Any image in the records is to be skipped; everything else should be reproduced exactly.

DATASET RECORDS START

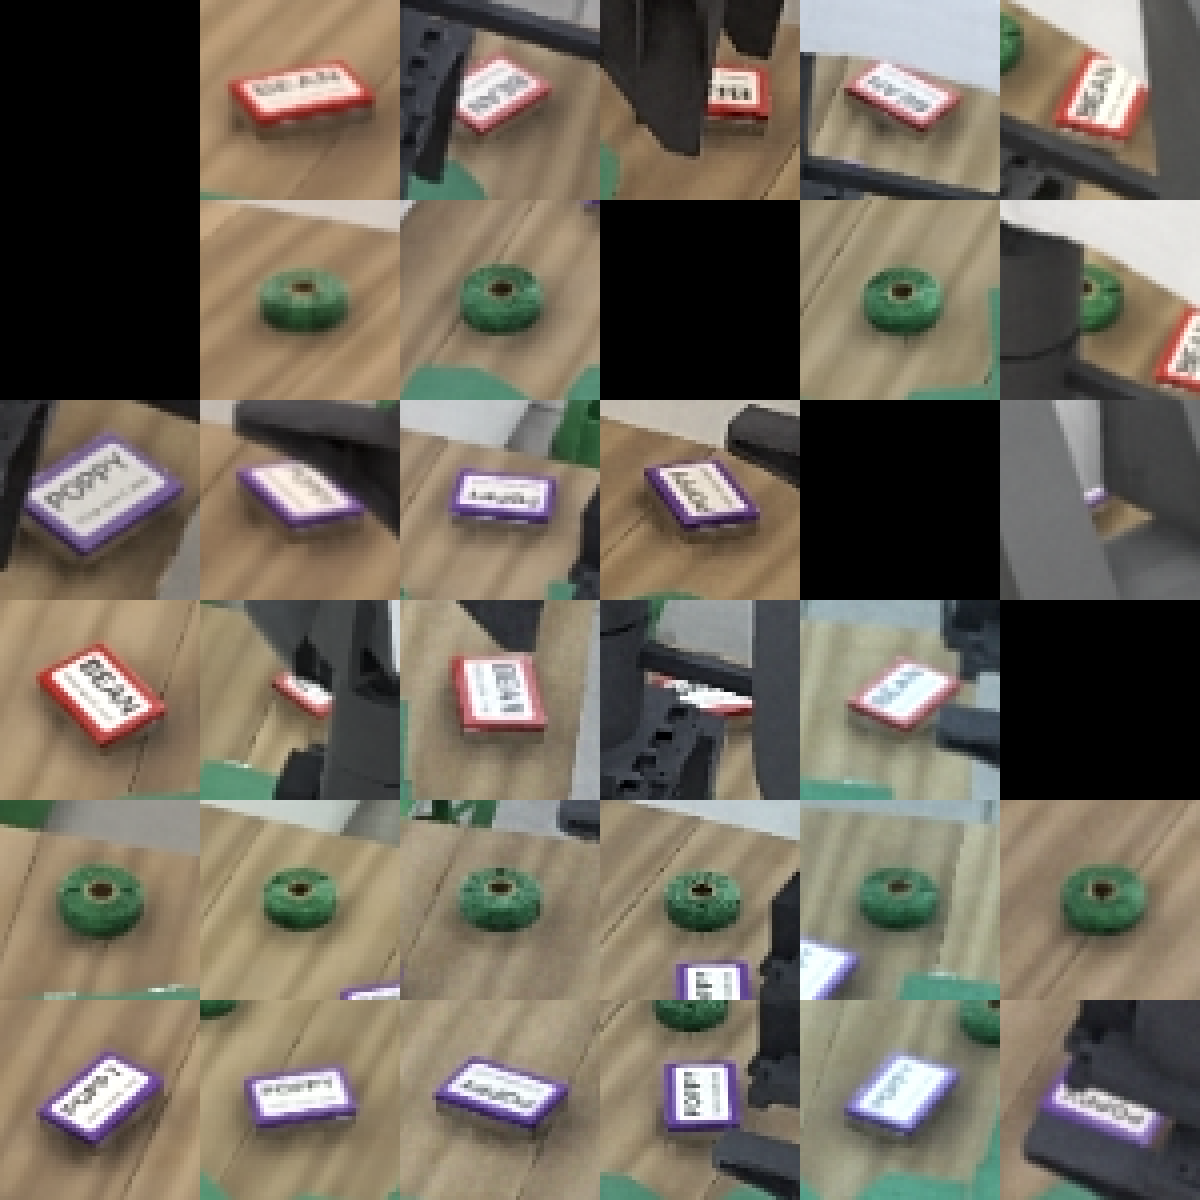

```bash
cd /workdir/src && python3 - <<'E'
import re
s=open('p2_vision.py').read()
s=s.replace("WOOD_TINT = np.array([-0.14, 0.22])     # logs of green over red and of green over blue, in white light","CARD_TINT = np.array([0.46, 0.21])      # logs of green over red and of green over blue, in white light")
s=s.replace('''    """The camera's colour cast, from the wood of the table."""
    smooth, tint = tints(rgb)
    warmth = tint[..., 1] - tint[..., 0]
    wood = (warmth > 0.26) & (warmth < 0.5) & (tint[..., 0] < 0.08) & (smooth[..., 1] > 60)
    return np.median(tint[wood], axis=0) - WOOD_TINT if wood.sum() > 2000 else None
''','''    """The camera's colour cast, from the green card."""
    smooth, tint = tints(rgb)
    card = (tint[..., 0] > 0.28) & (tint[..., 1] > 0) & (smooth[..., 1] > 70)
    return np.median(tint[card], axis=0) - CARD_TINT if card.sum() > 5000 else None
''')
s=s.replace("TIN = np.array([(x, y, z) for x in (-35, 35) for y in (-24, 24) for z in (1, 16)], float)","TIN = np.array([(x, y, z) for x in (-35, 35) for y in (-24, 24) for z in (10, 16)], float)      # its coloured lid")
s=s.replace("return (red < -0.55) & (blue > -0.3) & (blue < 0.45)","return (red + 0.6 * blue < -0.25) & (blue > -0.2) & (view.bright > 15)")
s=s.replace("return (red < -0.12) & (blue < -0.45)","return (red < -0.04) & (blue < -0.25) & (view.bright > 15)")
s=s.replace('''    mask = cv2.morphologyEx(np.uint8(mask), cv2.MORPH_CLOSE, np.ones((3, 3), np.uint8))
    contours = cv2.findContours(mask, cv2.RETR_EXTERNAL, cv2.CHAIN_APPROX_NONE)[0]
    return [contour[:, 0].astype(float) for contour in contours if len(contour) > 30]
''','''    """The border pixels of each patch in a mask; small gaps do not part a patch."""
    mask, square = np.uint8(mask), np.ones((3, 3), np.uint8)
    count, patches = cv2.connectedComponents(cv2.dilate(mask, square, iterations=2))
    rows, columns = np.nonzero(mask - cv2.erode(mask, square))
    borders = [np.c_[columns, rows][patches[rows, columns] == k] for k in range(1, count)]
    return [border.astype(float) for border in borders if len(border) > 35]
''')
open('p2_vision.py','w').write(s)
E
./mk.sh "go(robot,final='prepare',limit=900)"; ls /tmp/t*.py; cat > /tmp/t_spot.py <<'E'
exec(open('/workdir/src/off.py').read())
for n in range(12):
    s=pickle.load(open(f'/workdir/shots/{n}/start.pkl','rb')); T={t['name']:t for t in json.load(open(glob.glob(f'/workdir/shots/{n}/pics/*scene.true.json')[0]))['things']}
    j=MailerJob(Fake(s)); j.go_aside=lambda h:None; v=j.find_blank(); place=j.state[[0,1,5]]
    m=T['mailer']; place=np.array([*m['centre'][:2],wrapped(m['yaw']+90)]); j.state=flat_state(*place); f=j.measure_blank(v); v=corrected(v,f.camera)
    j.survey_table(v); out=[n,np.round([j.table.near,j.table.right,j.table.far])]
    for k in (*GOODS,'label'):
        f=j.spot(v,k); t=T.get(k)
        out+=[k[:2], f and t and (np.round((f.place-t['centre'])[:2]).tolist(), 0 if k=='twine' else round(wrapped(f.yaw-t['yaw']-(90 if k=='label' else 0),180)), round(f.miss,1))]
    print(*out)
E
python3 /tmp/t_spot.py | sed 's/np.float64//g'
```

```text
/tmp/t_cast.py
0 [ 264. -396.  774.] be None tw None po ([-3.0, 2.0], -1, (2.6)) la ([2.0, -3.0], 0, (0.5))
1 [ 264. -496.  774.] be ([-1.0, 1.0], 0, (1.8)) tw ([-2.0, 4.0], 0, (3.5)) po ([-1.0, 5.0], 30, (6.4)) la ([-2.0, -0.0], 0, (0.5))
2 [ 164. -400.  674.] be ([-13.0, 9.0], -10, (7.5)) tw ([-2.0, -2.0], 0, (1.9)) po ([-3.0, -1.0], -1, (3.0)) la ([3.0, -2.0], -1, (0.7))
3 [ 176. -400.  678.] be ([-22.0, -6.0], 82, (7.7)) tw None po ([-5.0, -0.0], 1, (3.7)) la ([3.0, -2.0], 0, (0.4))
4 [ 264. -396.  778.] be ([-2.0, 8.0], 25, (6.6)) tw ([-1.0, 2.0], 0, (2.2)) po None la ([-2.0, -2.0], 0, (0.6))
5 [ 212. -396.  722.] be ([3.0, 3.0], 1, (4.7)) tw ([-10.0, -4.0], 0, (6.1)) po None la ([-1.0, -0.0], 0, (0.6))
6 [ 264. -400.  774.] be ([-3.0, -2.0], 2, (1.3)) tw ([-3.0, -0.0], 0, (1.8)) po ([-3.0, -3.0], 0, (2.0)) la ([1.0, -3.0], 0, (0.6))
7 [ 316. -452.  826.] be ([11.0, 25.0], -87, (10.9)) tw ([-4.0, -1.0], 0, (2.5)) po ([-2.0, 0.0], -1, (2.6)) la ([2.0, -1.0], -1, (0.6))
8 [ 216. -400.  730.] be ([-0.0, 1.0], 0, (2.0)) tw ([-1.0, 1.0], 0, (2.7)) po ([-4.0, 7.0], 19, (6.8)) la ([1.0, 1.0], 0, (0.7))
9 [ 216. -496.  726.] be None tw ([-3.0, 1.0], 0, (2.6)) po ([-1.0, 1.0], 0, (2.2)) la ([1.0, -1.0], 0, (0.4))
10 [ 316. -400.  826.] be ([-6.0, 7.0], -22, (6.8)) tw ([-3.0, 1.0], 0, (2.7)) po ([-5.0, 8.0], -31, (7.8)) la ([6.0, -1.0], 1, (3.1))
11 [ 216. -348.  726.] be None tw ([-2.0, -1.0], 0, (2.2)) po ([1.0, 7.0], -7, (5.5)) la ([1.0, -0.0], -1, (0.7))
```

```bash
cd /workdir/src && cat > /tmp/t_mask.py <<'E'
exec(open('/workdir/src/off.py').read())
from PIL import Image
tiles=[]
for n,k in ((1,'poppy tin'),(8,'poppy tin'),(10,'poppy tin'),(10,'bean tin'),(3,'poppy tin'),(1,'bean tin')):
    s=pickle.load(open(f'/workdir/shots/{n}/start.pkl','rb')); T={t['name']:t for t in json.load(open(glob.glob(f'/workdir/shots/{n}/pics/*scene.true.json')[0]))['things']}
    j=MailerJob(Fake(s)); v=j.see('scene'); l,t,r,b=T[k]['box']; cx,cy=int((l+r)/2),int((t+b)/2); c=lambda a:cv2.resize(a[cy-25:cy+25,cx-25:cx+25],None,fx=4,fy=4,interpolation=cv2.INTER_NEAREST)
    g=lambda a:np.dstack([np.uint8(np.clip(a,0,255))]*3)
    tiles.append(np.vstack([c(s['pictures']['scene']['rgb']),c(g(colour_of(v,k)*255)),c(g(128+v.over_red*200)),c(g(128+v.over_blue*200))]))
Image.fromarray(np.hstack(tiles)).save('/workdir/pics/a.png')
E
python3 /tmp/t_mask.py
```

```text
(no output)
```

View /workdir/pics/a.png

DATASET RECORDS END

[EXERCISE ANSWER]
```bash
cd /workdir/src && python3 - <<'E'
import re
s=open('p2_vision.py').read()
s=s.replace("WOOD_TINT = np.array([-0.14, 0.22])     # logs of green over red and of green over blue, in white light","CARD_TINT = np.array([0.46, 0.21])      # logs of green over red and of green over blue, in white light")
s=s.replace('''    """The camera's colour cast, from the wood of the table."""
    smooth, tint = tints(rgb)
    warmth = tint[..., 1] - tint[..., 0]
    wood = (warmth > 0.26) & (warmth < 0.5) & (tint[..., 0] < 0.08) & (smooth[..., 1] > 60)
    return np.median(tint[wood], axis=0) - WOOD_TINT if wood.sum() > 2000 else None
''','''    """The camera's colour cast, from the green card."""
    smooth, tint = tints(rgb)
    card = (tint[..., 0] > 0.28) & (tint[..., 1] > 0) & (smooth[..., 1] > 70)
    return np.median(tint[card], axis=0) - CARD_TINT if card.sum() > 5000 else None
''')
s=s.replace("TIN = np.array([(x, y, z) for x in (-35, 35) for y in (-24, 24) for z in (1, 16)], float)","TIN = np.array([(x, y, z) for x in (-35, 35) for y in (-24, 24) for z in (10, 16)], float)      # its coloured lid")
s=s.replace("return (red < -0.55) & (blue > -0.3) & (blue < 0.45)","return (red + 0.6 * blue < -0.25) & (blue > -0.2) & (view.bright > 15)")
s=s.replace("return (red < -0.12) & (blue < -0.45)","return (red < -0.04) & (blue < -0.25) & (view.bright > 15)")
s=s.replace('''    mask = cv2.morphologyEx(np.uint8(mask), cv2.MORPH_CLOSE, np.ones((3, 3), np.uint8))
    contours = cv2.findContours(mask, cv2.RETR_EXTERNAL, cv2.CHAIN_APPROX_NONE)[0]
    return [contour[:, 0].astype(float) for contour in contours if len(contour) > 30]
''','''    """The border pixels of each patch in a mask; small gaps do not part a patch."""
    mask, square = np.uint8(mask), np.ones((3, 3), np.uint8)
    count, patches = cv2.connectedComponents(cv2.dilate(mask, square, iterations=2))
    rows, columns = np.nonzero(mask - cv2.erode(mask, square))
    borders = [np.c_[columns, rows][patches[rows, columns] == k] for k in range(1, count)]
    return [border.astype(float) for border in borders if len(border) > 35]
''')
open('p2_vision.py','w').write(s)
E
./mk.sh "go(robot,final='prepare',limit=900)"; ls /tmp/t*.py; cat > /tmp/t_spot.py <<'E'
exec(open('/workdir/src/off.py').read())
for n in range(12):
    s=pickle.load(open(f'/workdir/shots/{n}/start.pkl','rb')); T={t['name']:t for t in json.load(open(glob.glob(f'/workdir/shots/{n}/pics/*scene.true.json')[0]))['things']}
    j=MailerJob(Fake(s)); j.go_aside=lambda h:None; v=j.find_blank(); place=j.state[[0,1,5]]
    m=T['mailer']; place=np.array([*m['centre'][:2],wrapped(m['yaw']+90)]); j.state=flat_state(*place); f=j.measure_blank(v); v=corrected(v,f.camera)
    j.survey_table(v); out=[n,np.round([j.table.near,j.table.right,j.table.far])]
    for k in (*GOODS,'label'):
        f=j.spot(v,k); t=T.get(k)
        out+=[k[:2], f and t and (np.round((f.place-t['centre'])[:2]).tolist(), 0 if k=='twine' else round(wrapped(f.yaw-t['yaw']-(90 if k=='label' else 0),180)), round(f.miss,1))]
    print(*out)
E
python3 /tmp/t_spot.py | sed 's/np.float64//g'
```

```text
/tmp/t_cast.py
0 [ 264. -396.  774.] be None tw None po ([-3.0, 2.0], -1, (2.6)) la ([2.0, -3.0], 0, (0.5))
1 [ 264. -496.  774.] be ([-1.0, 1.0], 0, (1.8)) tw ([-2.0, 4.0], 0, (3.5)) po ([-1.0, 5.0], 30, (6.4)) la ([-2.0, -0.0], 0, (0.5))
2 [ 164. -400.  674.] be ([-13.0, 9.0], -10, (7.5)) tw ([-2.0, -2.0], 0, (1.9)) po ([-3.0, -1.0], -1, (3.0)) la ([3.0, -2.0], -1, (0.7))
3 [ 176. -400.  678.] be ([-22.0, -6.0], 82, (7.7)) tw None po ([-5.0, -0.0], 1, (3.7)) la ([3.0, -2.0], 0, (0.4))
4 [ 264. -396.  778.] be ([-2.0, 8.0], 25, (6.6)) tw ([-1.0, 2.0], 0, (2.2)) po None la ([-2.0, -2.0], 0, (0.6))
5 [ 212. -396.  722.] be ([3.0, 3.0], 1, (4.7)) tw ([-10.0, -4.0], 0, (6.1)) po None la ([-1.0, -0.0], 0, (0.6))
6 [ 264. -400.  774.] be ([-3.0, -2.0], 2, (1.3)) tw ([-3.0, -0.0], 0, (1.8)) po ([-3.0, -3.0], 0, (2.0)) la ([1.0, -3.0], 0, (0.6))
7 [ 316. -452.  826.] be ([11.0, 25.0], -87, (10.9)) tw ([-4.0, -1.0], 0, (2.5)) po ([-2.0, 0.0], -1, (2.6)) la ([2.0, -1.0], -1, (0.6))
8 [ 216. -400.  730.] be ([-0.0, 1.0], 0, (2.0)) tw ([-1.0, 1.0], 0, (2.7)) po ([-4.0, 7.0], 19, (6.8)) la ([1.0, 1.0], 0, (0.7))
9 [ 216. -496.  726.] be None tw ([-3.0, 1.0], 0, (2.6)) po ([-1.0, 1.0], 0, (2.2)) la ([1.0, -1.0], 0, (0.4))
10 [ 316. -400.  826.] be ([-6.0, 7.0], -22, (6.8)) tw ([-3.0, 1.0], 0, (2.7)) po ([-5.0, 8.0], -31, (7.8)) la ([6.0, -1.0], 1, (3.1))
11 [ 216. -348.  726.] be None tw ([-2.0, -1.0], 0, (2.2)) po ([1.0, 7.0], -7, (5.5)) la ([1.0, -0.0], -1, (0.7))
```

```bash
cd /workdir/src && cat > /tmp/t_mask.py <<'E'
exec(open('/workdir/src/off.py').read())
from PIL import Image
tiles=[]
for n,k in ((1,'poppy tin'),(8,'poppy tin'),(10,'poppy tin'),(10,'bean tin'),(3,'poppy tin'),(1,'bean tin')):
    s=pickle.load(open(f'/workdir/shots/{n}/start.pkl','rb')); T={t['name']:t for t in json.load(open(glob.glob(f'/workdir/shots/{n}/pics/*scene.true.json')[0]))['things']}
    j=MailerJob(Fake(s)); v=j.see('scene'); l,t,r,b=T[k]['box']; cx,cy=int((l+r)/2),int((t+b)/2); c=lambda a:cv2.resize(a[cy-25:cy+25,cx-25:cx+25],None,fx=4,fy=4,interpolation=cv2.INTER_NEAREST)
    g=lambda a:np.dstack([np.uint8(np.clip(a,0,255))]*3)
    tiles.append(np.vstack([c(s['pictures']['scene']['rgb']),c(g(colour_of(v,k)*255)),c(g(128+v.over_red*200)),c(g(128+v.over_blue*200))]))
Image.fromarray(np.hstack(tiles)).save('/workdir/pics/a.png')
E
python3 /tmp/t_mask.py
```

```text
(no output)
```

View /workdir/pics/a.png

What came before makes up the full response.